No change there then. Beyond a declaration that ‘[i]t’s time to leave if we can heave ourselves away from here’, there are no answers here, just despair and commitment to moving on.

The second track, ‘An English Western’, seems to be a recurring theme for Dave Greenslade, and I simply don’t get it or any of the band’s other ‘western’ offerings. So let’s move on. ‘The Drowning Man’ clutches at straws as his life flashes before his eyes, ‘daring God to show his face’ whilst remembering dead comrades from the war. ‘Temple Song’ is slinkier and more voluptuous, whilst ‘Melange’ has a cod-Asian feel to it. Then any subtlety disappears as the band launch into ‘What Are You Doing To Me?’ a boogie rock number that goes into overdrive before the subtler ‘Sundance’, whose mournful sounds bring us full circle to where the album started, with tragedy on a global and personal scale:

Does it mean the world is dying?
When I see the flowers crying there
Do you have to turn away?

The bonus CD features seven live versions from the BBC archives, recorded for Sounds of the Seventies and In Concert. Only six songs though, as ‘Feathered Friends’ is here twice. The band’s musical prowess, and the complementary multi-keyboard line-ups mean not much is sacrificed from the studio recordings, but as you’d expect this is a harsher and more energetic sounding version of the band. Dave Lawson’s singing is not at its best live, however, and the instrumental sections are where this band excel.

Bedside Manners Are Extra (1973) is probably the band’s best LP, but it’s not on offer this time round, so let’s move on to 1974’s Spyglass Guest, with its weird dark cover that loudly declares NOT PROGROCK at any prospective buyer. I still have no idea why there is a tiny black panther in front of a gong in close-up or what it is meant to symbolise or be. Maybe I should regard 30 years of bewilderment as a success for the designer? Maybe not.

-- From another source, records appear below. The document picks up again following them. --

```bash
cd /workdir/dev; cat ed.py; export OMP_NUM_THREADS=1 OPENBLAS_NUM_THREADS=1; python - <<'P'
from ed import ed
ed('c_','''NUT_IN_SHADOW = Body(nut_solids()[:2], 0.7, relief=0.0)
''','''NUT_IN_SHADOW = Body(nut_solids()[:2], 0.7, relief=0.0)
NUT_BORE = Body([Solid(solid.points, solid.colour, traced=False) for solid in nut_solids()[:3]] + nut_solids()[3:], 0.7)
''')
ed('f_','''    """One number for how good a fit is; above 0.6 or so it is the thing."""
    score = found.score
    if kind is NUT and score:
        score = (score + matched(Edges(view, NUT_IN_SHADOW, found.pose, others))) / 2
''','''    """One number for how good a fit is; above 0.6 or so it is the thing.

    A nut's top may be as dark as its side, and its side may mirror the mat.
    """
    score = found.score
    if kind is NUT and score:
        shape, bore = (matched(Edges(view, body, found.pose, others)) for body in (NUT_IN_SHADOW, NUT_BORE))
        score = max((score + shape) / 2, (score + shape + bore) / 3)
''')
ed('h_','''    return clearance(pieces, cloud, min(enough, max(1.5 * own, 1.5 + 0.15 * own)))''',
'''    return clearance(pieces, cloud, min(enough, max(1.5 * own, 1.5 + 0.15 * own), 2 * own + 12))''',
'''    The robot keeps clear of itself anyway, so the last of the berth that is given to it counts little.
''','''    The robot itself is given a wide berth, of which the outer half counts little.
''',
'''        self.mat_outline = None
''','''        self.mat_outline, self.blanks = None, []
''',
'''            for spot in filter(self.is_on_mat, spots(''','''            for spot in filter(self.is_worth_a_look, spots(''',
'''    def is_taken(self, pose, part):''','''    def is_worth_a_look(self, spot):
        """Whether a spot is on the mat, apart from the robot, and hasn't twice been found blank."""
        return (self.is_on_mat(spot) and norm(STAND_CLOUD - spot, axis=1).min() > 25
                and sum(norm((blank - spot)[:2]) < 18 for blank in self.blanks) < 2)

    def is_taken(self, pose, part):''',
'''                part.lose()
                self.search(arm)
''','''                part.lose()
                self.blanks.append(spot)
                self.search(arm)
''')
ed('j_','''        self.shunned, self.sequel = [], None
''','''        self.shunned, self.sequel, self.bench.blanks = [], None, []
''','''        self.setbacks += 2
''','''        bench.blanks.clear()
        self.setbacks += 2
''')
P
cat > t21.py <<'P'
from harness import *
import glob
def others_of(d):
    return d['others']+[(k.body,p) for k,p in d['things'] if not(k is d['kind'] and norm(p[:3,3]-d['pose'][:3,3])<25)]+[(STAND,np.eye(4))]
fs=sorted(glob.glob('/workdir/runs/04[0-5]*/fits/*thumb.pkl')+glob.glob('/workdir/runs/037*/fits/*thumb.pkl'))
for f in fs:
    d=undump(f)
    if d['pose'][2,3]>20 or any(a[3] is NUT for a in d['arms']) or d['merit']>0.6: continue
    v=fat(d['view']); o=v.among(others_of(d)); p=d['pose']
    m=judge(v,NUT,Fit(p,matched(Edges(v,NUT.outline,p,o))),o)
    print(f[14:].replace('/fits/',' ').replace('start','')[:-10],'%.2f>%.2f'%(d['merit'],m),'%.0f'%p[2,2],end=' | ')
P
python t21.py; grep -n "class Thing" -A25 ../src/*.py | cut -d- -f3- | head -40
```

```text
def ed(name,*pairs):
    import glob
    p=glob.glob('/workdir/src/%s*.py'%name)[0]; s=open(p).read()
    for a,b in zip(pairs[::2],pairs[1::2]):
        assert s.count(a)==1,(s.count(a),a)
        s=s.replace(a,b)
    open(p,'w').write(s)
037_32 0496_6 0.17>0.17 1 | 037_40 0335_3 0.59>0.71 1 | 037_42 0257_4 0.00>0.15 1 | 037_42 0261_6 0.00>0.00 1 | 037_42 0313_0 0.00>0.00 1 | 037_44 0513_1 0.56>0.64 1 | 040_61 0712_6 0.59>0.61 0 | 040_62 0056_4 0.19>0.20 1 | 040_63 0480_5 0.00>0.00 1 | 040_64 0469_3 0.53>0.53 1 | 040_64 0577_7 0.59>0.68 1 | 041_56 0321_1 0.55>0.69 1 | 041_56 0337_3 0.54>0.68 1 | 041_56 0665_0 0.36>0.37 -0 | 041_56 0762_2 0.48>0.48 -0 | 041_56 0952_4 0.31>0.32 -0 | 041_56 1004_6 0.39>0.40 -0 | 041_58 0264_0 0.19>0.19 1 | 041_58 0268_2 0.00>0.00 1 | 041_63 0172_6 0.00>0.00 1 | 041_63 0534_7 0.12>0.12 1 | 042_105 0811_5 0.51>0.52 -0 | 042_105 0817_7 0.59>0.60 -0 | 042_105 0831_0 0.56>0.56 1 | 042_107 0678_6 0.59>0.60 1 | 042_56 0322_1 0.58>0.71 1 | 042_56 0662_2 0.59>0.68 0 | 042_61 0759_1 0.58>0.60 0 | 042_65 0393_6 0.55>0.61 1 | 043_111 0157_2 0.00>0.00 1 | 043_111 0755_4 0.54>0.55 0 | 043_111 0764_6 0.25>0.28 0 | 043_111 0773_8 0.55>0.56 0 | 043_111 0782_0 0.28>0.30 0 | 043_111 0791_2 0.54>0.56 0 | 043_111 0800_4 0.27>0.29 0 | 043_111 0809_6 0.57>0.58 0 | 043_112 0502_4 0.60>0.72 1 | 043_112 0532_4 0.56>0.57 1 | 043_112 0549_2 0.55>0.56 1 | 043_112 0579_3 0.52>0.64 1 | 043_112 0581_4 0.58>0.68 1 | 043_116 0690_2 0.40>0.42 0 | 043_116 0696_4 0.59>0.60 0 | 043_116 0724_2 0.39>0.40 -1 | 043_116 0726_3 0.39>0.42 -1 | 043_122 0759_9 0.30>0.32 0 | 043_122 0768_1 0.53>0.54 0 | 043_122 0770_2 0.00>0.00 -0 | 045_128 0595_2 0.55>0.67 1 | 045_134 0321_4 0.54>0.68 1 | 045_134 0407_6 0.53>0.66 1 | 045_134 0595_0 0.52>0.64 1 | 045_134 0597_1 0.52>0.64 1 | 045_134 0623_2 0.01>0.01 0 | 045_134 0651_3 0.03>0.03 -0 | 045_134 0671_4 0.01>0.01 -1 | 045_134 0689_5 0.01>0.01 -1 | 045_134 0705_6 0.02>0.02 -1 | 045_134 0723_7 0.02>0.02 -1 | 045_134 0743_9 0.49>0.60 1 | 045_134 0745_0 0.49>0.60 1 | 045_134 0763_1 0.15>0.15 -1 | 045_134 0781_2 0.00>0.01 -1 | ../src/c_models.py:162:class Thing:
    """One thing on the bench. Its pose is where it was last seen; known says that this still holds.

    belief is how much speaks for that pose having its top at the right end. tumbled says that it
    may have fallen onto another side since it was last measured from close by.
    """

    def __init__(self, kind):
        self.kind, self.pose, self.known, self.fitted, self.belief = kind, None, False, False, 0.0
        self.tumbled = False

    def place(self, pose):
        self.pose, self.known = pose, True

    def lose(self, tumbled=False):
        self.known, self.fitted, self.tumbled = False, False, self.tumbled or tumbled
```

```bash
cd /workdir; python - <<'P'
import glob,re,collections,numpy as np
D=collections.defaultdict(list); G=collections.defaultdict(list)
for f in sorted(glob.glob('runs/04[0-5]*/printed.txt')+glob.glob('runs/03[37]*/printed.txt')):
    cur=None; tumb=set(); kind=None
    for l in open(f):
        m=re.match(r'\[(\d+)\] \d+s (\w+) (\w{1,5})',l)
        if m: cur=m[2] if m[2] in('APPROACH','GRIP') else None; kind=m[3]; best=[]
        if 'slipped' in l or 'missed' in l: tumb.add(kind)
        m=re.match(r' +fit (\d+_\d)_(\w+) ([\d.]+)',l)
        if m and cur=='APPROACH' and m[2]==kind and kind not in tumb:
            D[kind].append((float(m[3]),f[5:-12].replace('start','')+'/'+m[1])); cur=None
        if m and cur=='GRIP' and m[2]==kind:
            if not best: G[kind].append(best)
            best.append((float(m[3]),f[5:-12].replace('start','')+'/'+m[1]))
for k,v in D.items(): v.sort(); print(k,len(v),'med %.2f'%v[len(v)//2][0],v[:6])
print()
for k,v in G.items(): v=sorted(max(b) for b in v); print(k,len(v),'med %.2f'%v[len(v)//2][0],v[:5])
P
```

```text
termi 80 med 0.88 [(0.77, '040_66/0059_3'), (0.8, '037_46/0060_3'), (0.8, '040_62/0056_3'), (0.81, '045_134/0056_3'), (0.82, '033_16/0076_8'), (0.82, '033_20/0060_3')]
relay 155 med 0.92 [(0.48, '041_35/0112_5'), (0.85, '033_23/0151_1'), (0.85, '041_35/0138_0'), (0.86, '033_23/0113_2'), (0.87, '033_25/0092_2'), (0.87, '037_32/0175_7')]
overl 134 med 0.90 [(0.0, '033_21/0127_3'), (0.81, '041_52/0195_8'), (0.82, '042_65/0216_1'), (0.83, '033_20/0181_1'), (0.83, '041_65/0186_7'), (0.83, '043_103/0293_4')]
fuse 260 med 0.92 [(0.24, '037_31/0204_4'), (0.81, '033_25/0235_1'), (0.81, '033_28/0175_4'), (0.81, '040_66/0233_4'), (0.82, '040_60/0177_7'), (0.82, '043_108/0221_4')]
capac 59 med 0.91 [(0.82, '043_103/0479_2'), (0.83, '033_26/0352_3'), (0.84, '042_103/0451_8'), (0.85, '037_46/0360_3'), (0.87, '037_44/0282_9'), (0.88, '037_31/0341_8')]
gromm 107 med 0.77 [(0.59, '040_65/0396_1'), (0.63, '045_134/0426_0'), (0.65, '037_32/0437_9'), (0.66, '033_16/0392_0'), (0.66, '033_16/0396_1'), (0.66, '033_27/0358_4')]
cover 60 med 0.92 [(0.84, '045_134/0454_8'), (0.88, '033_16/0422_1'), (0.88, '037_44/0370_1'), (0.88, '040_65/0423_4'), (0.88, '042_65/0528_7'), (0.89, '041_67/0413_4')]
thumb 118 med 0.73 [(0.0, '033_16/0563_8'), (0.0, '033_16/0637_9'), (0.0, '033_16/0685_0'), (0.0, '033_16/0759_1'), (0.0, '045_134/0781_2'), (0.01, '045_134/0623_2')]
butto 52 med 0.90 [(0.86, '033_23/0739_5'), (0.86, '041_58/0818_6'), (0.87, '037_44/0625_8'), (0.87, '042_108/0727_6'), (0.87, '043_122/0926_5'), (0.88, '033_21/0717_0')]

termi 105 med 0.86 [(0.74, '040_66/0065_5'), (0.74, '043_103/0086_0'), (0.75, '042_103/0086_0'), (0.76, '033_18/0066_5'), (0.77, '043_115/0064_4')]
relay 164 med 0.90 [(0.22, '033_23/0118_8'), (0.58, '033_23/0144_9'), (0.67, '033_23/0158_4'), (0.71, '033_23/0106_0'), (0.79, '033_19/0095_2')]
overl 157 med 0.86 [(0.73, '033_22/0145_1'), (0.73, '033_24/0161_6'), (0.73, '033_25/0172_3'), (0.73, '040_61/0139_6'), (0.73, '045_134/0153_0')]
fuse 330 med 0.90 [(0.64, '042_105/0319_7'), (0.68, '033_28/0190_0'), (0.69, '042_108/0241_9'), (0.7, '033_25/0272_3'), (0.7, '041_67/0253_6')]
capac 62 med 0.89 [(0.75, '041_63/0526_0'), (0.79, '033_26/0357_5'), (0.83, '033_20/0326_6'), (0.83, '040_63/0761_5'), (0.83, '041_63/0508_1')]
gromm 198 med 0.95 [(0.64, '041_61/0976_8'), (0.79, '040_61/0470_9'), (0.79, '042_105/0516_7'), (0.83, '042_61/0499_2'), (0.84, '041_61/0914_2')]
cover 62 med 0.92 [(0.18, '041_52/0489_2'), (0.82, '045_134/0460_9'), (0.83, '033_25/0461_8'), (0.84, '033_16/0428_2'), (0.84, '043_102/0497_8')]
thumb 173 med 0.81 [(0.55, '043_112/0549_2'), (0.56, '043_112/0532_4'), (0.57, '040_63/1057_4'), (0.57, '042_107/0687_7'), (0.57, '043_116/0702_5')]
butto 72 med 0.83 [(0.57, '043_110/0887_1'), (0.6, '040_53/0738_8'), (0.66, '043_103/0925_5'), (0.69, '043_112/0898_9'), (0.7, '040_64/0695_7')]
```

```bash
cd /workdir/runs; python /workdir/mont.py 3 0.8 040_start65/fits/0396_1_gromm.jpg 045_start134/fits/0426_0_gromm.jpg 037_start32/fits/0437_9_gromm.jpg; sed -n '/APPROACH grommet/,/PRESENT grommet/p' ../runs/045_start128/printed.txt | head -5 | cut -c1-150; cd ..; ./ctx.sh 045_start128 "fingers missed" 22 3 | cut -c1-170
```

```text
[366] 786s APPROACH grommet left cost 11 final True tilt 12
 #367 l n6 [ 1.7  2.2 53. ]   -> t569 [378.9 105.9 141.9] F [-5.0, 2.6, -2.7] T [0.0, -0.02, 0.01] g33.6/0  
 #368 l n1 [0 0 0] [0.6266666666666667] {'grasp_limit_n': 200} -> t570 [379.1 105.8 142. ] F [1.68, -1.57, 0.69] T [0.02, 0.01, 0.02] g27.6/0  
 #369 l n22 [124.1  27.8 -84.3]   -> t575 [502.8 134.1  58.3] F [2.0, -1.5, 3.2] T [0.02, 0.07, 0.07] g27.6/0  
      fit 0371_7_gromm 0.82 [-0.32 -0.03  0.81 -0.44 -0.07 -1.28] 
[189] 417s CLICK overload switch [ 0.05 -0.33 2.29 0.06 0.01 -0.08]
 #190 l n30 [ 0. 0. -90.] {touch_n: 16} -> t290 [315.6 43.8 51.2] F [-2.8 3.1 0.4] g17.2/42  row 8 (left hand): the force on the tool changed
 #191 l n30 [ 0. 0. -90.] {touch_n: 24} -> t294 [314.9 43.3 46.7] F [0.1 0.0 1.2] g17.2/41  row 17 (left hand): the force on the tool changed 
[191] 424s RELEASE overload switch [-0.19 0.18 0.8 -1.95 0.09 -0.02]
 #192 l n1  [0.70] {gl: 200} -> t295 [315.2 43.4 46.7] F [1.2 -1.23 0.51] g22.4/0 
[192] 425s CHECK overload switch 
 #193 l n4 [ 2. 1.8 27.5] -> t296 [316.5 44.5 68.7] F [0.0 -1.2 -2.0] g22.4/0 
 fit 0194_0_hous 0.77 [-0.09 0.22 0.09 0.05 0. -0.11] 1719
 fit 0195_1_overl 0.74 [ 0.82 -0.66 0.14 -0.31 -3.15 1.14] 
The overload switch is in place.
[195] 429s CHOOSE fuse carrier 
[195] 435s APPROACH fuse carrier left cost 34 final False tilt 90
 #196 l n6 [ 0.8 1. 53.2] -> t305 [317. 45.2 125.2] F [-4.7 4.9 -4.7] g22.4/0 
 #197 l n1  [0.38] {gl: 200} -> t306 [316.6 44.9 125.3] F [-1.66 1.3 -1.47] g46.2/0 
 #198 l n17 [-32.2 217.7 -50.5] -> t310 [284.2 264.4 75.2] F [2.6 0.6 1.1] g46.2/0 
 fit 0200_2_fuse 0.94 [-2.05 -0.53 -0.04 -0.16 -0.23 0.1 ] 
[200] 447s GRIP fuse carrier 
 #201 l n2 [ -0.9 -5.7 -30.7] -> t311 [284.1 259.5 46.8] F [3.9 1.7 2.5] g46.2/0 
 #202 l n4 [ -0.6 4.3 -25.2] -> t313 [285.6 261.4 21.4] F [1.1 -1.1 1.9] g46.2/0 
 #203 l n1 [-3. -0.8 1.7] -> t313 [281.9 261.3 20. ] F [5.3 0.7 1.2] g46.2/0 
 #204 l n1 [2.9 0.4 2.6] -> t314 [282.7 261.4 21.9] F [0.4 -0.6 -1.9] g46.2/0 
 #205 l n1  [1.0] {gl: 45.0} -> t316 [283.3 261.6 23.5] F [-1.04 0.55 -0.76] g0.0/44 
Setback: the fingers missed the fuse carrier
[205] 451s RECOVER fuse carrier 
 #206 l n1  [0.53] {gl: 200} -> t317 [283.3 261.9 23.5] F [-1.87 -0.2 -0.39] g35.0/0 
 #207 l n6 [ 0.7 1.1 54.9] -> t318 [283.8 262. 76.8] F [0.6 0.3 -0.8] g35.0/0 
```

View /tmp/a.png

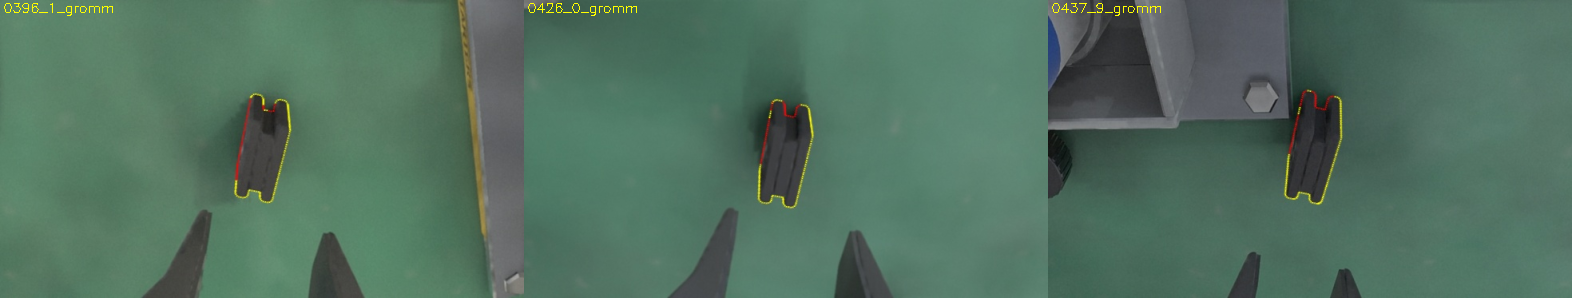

Relistening to this album, it’s clear that the band are starting to fall apart. Everybody is writing songs by themselves or with non-band members, and the album lacks coherence. There’s the dreadful ‘Siam Seesaw’, another Asian outing that, well, seesaws gently up and down, and the excruciating ‘Rainbow’ with its list of colours and sixth form poetry about falling leaves and lost love. ‘Little Red Fry Up’ is a nauseating story about a farmer and a chicken, and there’s lots of hippyshit nonsense in ‘Joie de Vivre’ (that’s French you know):

Earth still clings while man grows wings
Seeks his fate where new gods wait
Follow many
Follow none

Fleetwing dives claim sea spun lives
We are Many
We are one
We are one

The music is just as insipid and uninspired (did I mention the cover of Jack Bruce’s ‘Theme for an Imaginary Western’?), only really coming to life for the patriarchal sneering of ‘Red Light’, a progrock version of The Police’s ‘Roxanne’. It might have reflected ‘normal’ attitudes at the time, but the lyrics haven’t stood the test of time well:

You’ve been a really bad girl babe the way that you’ve been putting it about
You’ve been a really naughty little girl but I can’t bring myself to put you out
I’ve seen the teeth marks and the capital gains
Who gives a damn here’s my share, take my heart and keep the change

What a generous chap, eh? But maybe she doesn’t want his heart? Anyway… The second disc again contains live BBC recordings, seven taken from the album and they are even less convincing live than in the studio. Luckily, there’s a knockout version of ‘Bedside Manners Are Extra’ here too, but I have to be honest and say that it’s clear from this third LP and some of the live tracks why Greenslade never made it to the musical first division, even before punk came along to shake things up. Still, as a musical footnote rather than neglected geniuses, Greenslade’s original albums are well worth a listen to. But if I was you, I’d avoid Spyglass Guest.